In this book, which was on the New York Times best seller list, Myss presents a good, basic review of the ways in which the body can speak about the tensions and conflicts its owner is carrying - often buried beneath conscious awareness. The bioenergy body is discussed, with focus on the charkas (major bioenergy centers). In a light but stimulating analysis, Myss explores overlaps between astrological ages, the Christian sacraments, and the Kabbalistic tree of life - related to the chakra energy system.

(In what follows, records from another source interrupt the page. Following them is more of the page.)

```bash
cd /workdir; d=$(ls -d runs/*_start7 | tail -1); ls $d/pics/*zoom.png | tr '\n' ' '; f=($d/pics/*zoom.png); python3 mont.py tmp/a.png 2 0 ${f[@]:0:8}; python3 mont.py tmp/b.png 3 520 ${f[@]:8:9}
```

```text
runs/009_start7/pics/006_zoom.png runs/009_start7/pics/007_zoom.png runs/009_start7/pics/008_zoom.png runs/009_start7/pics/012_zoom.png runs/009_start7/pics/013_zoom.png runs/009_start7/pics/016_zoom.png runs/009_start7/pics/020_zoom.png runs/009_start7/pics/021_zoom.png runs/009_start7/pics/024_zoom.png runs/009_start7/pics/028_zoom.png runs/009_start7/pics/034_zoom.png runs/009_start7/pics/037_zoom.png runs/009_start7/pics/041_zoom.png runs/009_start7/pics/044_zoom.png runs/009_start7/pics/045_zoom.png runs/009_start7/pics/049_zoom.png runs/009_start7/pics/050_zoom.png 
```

Myss has many practical, helpful suggestions. For instance,
The perception that time and life are linear experiences handicaps the healing process. Examples: "If this treatment does not help within a month, it's not working and I must not be healing," and "At my age, what can you expect?" Your focus should be not on "time" but on the cycles of nature, which are mirrored in many other processes. In the natural world, seasons of warmth and ease and productivity are inevitably followed by periods of cold, difficulty, and retrenchment, but these difficult periods are themselves followed by a recurrence of warmth and pleasure. Few traditions understand this cyclic principle and flow better than the Chinese, whose spirituality, like that of Native Americans, is closely tied ot the earth. As the Tao Te Ching puts it:
The Way of Heaven is like the flexing of a bow. The high it presses down; the low it presses up. From those with a surplus it takes away: to those without enough it adds on. Therefore the Way of Heaven - Is to reduce the excessive and increase the insufficient.
(p. 170-171)
This book is well worth the read.
Reference: Shealy, C. Norman, The role of psychics in medical diagnosis, In: Carlson, Rick (Ed), Frontiers of Science and Medicine, Chicago, IL: Contemporary 1975; also in: Shealy, C. Norman, Clairvoyant diagnosis, In: Srinivasan, T. M. Energy Medicine Around the World, Phoenix, AZ: Gabriel 1988, 291-303.